MayaThat's the open question, and it deserves saying plainly: a work partition tuned for one chip is a hypothesis about the next one, not a guarantee.
LeoAnd the principles?
MayaThe principles travel — feed the strong units, fill the machine, cut the chatter. The particular split that achieves them gets re-audited, generation after generation.
Leo[sigh] So the chase doesn't end; it re-runs on every new chip. And even here — seventy-three percent of theoretical max still leaves a real gap. How much headroom is left is exactly the kind of number nobody can promise in advance.
MayaNotice what happened across the two papers, though. The first answered a broad question: where does the time go? The sequel's questions are narrower and meaner — which operations aren't matrix multiplies, which warps are waiting, which blocks are under-filled.
LeoAfter every systems win, the remaining waste gets more specific.
MayaAnd harder to find. That's what a maturing optimization story looks like — the questions shrink as the easy money disappears.
LeoThen comes the week after the upgrade. Our team drops the new kernel into the hundred-billion-parameter run on their sixty-four GPUs. What gets measured before anyone celebrates?
MayaEnd-to-end throughput, never kernel speed alone — the habit carries straight over from last episode. Then the run's shape: the sequence lengths they actually train at, attention's memory footprint, occupancy across the chip.
LeoAnd the map.
MayaAnd whether the bottleneck moved. Attention gets cheaper, and the queue re-forms somewhere else — the feed-forward layers, communication between the sixty-four machines, the optimizer step, the data pipeline. A faster kernel redraws the bottleneck map; it doesn't erase it.
LeoThere's a budget consequence hiding in there, and it's the part I'd underline twice. When attention gets twice as cheap, longer sequence lengths and larger batch configurations become economically practical.
MayaWhich for our team is not a smaller bill — it's a different menu. Model shapes they had ruled out quietly come back into reach.
LeoKernel work changing model design from below. That's why a scheduling paper belongs in a language-model series at all.
MayaThe paper is on arXiv — FlashAttention-Two: faster attention with better parallelism and work partitioning — linked in the episode notes, and the work-partitioning diagrams reward a slow look.

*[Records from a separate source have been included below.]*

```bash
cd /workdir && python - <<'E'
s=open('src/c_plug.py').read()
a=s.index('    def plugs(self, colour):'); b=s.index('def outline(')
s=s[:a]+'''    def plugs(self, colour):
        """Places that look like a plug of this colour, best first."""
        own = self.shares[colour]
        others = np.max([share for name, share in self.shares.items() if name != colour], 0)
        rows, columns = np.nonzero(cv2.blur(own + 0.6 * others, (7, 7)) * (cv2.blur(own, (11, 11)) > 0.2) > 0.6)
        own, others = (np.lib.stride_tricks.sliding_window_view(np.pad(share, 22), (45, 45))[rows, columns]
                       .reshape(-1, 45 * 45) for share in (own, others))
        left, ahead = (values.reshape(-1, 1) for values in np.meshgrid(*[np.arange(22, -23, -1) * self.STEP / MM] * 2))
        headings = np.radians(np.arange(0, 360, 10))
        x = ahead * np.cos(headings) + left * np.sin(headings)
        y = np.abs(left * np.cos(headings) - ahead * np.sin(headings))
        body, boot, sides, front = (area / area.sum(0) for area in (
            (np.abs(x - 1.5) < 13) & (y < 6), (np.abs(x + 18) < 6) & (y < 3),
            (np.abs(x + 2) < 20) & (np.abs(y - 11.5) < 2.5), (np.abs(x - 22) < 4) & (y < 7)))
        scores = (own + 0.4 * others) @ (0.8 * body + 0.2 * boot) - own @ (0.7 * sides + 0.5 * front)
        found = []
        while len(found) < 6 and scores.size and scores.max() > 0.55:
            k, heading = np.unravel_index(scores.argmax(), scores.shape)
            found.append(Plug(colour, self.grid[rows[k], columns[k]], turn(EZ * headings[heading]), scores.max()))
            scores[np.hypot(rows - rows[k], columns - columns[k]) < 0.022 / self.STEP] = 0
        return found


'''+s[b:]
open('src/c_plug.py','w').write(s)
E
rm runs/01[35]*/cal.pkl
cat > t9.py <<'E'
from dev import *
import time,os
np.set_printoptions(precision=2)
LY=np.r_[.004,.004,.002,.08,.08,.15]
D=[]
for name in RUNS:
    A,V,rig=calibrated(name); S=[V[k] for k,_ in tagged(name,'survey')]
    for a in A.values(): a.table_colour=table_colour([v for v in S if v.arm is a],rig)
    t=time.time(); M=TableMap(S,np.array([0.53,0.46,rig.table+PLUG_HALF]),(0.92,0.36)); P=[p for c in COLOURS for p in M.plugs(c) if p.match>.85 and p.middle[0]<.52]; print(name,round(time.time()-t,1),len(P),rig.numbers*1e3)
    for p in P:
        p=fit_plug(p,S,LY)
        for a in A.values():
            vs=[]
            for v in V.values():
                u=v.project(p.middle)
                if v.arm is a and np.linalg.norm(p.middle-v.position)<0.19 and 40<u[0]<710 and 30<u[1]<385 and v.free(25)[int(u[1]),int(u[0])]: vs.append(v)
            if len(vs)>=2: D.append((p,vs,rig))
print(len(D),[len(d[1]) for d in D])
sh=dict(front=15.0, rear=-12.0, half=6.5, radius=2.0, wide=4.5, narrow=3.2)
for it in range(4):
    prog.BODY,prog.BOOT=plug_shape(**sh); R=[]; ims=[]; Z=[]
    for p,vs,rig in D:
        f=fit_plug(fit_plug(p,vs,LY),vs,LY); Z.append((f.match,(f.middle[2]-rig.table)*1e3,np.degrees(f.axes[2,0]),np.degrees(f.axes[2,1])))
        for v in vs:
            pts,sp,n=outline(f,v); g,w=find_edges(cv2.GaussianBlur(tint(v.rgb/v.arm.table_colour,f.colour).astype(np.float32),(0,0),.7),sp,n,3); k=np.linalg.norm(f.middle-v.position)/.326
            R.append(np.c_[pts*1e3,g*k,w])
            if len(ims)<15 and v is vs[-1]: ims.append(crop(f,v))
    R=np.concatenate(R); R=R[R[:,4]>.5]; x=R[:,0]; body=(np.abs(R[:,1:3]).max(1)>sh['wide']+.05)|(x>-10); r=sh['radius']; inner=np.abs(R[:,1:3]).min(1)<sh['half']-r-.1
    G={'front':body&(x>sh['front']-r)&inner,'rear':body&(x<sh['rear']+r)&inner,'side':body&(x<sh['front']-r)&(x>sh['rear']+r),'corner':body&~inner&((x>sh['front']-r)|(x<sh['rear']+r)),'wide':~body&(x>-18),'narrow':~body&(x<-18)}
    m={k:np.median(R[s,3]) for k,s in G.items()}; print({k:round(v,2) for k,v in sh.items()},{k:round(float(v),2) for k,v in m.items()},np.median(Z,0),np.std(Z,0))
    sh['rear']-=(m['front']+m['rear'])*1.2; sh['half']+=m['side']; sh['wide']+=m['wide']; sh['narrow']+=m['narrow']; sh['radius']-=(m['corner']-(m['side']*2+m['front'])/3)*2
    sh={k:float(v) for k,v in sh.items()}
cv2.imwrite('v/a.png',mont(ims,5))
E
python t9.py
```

LeoNext episode we climb out of the engine room entirely. A model teaching itself — self-distillation, embarrassingly simple by its own title's admission — and what that does to code generation.
MayaKeep the lobby view until then. The next time something you own gets a headline upgrade and still feels slow, stand in the lobby and watch before you buy anything: is the work actually too big — or is it just badly divided among the workers you already have?